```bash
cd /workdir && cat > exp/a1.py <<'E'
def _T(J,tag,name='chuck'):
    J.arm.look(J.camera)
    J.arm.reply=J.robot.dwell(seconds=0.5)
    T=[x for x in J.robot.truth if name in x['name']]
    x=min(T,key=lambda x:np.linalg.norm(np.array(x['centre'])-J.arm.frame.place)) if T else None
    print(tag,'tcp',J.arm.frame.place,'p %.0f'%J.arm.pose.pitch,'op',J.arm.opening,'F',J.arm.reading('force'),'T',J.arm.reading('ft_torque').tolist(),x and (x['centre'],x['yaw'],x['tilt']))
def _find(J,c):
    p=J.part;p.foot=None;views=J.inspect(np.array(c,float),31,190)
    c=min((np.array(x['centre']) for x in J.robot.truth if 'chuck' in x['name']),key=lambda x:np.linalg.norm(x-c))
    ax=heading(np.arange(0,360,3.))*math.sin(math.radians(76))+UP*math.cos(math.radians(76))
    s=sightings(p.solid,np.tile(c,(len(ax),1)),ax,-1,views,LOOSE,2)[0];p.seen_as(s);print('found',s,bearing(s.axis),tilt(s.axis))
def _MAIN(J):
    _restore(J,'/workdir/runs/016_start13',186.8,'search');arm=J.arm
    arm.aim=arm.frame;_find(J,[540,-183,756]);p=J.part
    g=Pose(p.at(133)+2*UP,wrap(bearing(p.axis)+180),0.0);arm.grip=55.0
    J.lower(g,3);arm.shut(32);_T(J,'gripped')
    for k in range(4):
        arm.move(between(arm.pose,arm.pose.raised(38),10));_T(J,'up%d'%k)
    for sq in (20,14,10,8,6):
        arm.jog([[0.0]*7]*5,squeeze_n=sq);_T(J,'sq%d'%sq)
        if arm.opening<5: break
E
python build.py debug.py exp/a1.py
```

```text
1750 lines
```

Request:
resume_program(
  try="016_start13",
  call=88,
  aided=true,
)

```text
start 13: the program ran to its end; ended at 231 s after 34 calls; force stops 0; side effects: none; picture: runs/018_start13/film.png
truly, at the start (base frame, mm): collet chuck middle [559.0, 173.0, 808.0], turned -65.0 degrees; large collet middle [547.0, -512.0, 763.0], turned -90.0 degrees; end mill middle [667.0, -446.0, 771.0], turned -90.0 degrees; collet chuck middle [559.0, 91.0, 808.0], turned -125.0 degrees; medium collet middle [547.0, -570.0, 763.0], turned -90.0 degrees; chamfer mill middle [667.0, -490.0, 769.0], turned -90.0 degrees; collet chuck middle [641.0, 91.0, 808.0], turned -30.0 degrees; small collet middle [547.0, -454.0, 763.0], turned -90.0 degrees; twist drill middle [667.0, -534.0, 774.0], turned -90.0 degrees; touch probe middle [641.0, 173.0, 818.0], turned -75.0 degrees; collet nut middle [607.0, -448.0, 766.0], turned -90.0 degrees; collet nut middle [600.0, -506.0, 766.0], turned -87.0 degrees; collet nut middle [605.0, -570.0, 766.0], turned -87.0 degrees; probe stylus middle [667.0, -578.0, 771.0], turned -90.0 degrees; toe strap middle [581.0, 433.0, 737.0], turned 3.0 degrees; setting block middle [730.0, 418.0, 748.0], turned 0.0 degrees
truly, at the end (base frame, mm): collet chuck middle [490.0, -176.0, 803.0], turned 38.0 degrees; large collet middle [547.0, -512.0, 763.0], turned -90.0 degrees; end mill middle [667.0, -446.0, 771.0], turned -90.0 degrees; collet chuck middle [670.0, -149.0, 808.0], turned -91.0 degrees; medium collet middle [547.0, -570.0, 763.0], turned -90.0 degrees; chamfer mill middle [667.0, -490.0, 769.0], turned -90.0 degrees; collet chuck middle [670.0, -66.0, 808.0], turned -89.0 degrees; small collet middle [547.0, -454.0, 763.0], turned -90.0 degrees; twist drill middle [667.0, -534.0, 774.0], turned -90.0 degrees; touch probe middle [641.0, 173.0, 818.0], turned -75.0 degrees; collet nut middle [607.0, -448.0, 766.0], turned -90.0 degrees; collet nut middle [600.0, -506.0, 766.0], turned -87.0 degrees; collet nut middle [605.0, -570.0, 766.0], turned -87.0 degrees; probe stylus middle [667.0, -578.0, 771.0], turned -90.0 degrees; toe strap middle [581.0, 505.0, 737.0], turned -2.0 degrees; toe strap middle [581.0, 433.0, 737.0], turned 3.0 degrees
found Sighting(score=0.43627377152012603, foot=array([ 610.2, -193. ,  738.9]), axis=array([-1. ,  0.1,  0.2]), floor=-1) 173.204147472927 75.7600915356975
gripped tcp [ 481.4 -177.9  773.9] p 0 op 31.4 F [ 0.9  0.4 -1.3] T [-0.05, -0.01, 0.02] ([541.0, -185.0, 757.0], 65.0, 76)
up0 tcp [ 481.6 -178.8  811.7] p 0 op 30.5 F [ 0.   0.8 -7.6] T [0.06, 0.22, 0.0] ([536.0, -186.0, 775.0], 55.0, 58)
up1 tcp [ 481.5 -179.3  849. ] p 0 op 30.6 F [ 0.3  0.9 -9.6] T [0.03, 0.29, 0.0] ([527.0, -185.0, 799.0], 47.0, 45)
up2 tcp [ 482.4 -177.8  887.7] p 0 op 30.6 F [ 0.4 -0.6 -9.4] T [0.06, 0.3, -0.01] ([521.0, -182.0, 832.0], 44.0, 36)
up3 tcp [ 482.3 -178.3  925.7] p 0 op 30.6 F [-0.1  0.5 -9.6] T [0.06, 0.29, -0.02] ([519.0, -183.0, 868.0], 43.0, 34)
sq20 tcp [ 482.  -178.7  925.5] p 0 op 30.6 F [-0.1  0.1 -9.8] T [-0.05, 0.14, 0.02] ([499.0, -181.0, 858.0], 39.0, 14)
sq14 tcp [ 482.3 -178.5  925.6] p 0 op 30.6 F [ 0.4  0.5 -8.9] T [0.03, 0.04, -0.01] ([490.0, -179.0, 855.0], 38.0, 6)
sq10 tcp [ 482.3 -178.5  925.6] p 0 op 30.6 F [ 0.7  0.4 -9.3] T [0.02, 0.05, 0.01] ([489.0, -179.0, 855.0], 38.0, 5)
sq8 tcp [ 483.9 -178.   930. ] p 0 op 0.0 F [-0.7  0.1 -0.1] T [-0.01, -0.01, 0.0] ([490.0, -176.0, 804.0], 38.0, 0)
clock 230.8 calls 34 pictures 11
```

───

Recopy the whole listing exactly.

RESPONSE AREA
```bash
cd /workdir && cat > exp/a1.py <<'E'
def _T(J,tag,name='chuck'):
    J.arm.look(J.camera)
    J.arm.reply=J.robot.dwell(seconds=0.5)
    T=[x for x in J.robot.truth if name in x['name']]
    x=min(T,key=lambda x:np.linalg.norm(np.array(x['centre'])-J.arm.frame.place)) if T else None
    print(tag,'tcp',J.arm.frame.place,'p %.0f'%J.arm.pose.pitch,'op',J.arm.opening,'F',J.arm.reading('force'),'T',J.arm.reading('ft_torque').tolist(),x and (x['centre'],x['yaw'],x['tilt']))
def _find(J,c):
    p=J.part;p.foot=None;views=J.inspect(np.array(c,float),31,190)
    c=min((np.array(x['centre']) for x in J.robot.truth if 'chuck' in x['name']),key=lambda x:np.linalg.norm(x-c))
    ax=heading(np.arange(0,360,3.))*math.sin(math.radians(76))+UP*math.cos(math.radians(76))
    s=sightings(p.solid,np.tile(c,(len(ax),1)),ax,-1,views,LOOSE,2)[0];p.seen_as(s);print('found',s,bearing(s.axis),tilt(s.axis))
def _MAIN(J):
    _restore(J,'/workdir/runs/016_start13',186.8,'search');arm=J.arm
    arm.aim=arm.frame;_find(J,[540,-183,756]);p=J.part
    g=Pose(p.at(133)+2*UP,wrap(bearing(p.axis)+180),0.0);arm.grip=55.0
    J.lower(g,3);arm.shut(32);_T(J,'gripped')
    for k in range(4):
        arm.move(between(arm.pose,arm.pose.raised(38),10));_T(J,'up%d'%k)
    for sq in (20,14,10,8,6):
        arm.jog([[0.0]*7]*5,squeeze_n=sq);_T(J,'sq%d'%sq)
        if arm.opening<5: break
E
python build.py debug.py exp/a1.py
```

```text
1750 lines
```

Request:
resume_program(
  try="016_start13",
  call=88,
  aided=true,
)

```text
start 13: the program ran to its end; ended at 231 s after 34 calls; force stops 0; side effects: none; picture: runs/018_start13/film.png
truly, at the start (base frame, mm): collet chuck middle [559.0, 173.0, 808.0], turned -65.0 degrees; large collet middle [547.0, -512.0, 763.0], turned -90.0 degrees; end mill middle [667.0, -446.0, 771.0], turned -90.0 degrees; collet chuck middle [559.0, 91.0, 808.0], turned -125.0 degrees; medium collet middle [547.0, -570.0, 763.0], turned -90.0 degrees; chamfer mill middle [667.0, -490.0, 769.0], turned -90.0 degrees; collet chuck middle [641.0, 91.0, 808.0], turned -30.0 degrees; small collet middle [547.0, -454.0, 763.0], turned -90.0 degrees; twist drill middle [667.0, -534.0, 774.0], turned -90.0 degrees; touch probe middle [641.0, 173.0, 818.0], turned -75.0 degrees; collet nut middle [607.0, -448.0, 766.0], turned -90.0 degrees; collet nut middle [600.0, -506.0, 766.0], turned -87.0 degrees; collet nut middle [605.0, -570.0, 766.0], turned -87.0 degrees; probe stylus middle [667.0, -578.0, 771.0], turned -90.0 degrees; toe strap middle [581.0, 433.0, 737.0], turned 3.0 degrees; setting block middle [730.0, 418.0, 748.0], turned 0.0 degrees
truly, at the end (base frame, mm): collet chuck middle [490.0, -176.0, 803.0], turned 38.0 degrees; large collet middle [547.0, -512.0, 763.0], turned -90.0 degrees; end mill middle [667.0, -446.0, 771.0], turned -90.0 degrees; collet chuck middle [670.0, -149.0, 808.0], turned -91.0 degrees; medium collet middle [547.0, -570.0, 763.0], turned -90.0 degrees; chamfer mill middle [667.0, -490.0, 769.0], turned -90.0 degrees; collet chuck middle [670.0, -66.0, 808.0], turned -89.0 degrees; small collet middle [547.0, -454.0, 763.0], turned -90.0 degrees; twist drill middle [667.0, -534.0, 774.0], turned -90.0 degrees; touch probe middle [641.0, 173.0, 818.0], turned -75.0 degrees; collet nut middle [607.0, -448.0, 766.0], turned -90.0 degrees; collet nut middle [600.0, -506.0, 766.0], turned -87.0 degrees; collet nut middle [605.0, -570.0, 766.0], turned -87.0 degrees; probe stylus middle [667.0, -578.0, 771.0], turned -90.0 degrees; toe strap middle [581.0, 505.0, 737.0], turned -2.0 degrees; toe strap middle [581.0, 433.0, 737.0], turned 3.0 degrees
found Sighting(score=0.43627377152012603, foot=array([ 610.2, -193. ,  738.9]), axis=array([-1. ,  0.1,  0.2]), floor=-1) 173.204147472927 75.7600915356975
gripped tcp [ 481.4 -177.9  773.9] p 0 op 31.4 F [ 0.9  0.4 -1.3] T [-0.05, -0.01, 0.02] ([541.0, -185.0, 757.0], 65.0, 76)
up0 tcp [ 481.6 -178.8  811.7] p 0 op 30.5 F [ 0.   0.8 -7.6] T [0.06, 0.22, 0.0] ([536.0, -186.0, 775.0], 55.0, 58)
up1 tcp [ 481.5 -179.3  849. ] p 0 op 30.6 F [ 0.3  0.9 -9.6] T [0.03, 0.29, 0.0] ([527.0, -185.0, 799.0], 47.0, 45)
up2 tcp [ 482.4 -177.8  887.7] p 0 op 30.6 F [ 0.4 -0.6 -9.4] T [0.06, 0.3, -0.01] ([521.0, -182.0, 832.0], 44.0, 36)
up3 tcp [ 482.3 -178.3  925.7] p 0 op 30.6 F [-0.1  0.5 -9.6] T [0.06, 0.29, -0.02] ([519.0, -183.0, 868.0], 43.0, 34)
sq20 tcp [ 482.  -178.7  925.5] p 0 op 30.6 F [-0.1  0.1 -9.8] T [-0.05, 0.14, 0.02] ([499.0, -181.0, 858.0], 39.0, 14)
sq14 tcp [ 482.3 -178.5  925.6] p 0 op 30.6 F [ 0.4  0.5 -8.9] T [0.03, 0.04, -0.01] ([490.0, -179.0, 855.0], 38.0, 6)
sq10 tcp [ 482.3 -178.5  925.6] p 0 op 30.6 F [ 0.7  0.4 -9.3] T [0.02, 0.05, 0.01] ([489.0, -179.0, 855.0], 38.0, 5)
sq8 tcp [ 483.9 -178.   930. ] p 0 op 0.0 F [-0.7  0.1 -0.1] T [-0.01, -0.01, 0.0] ([490.0, -176.0, 804.0], 38.0, 0)
clock 230.8 calls 34 pictures 11
```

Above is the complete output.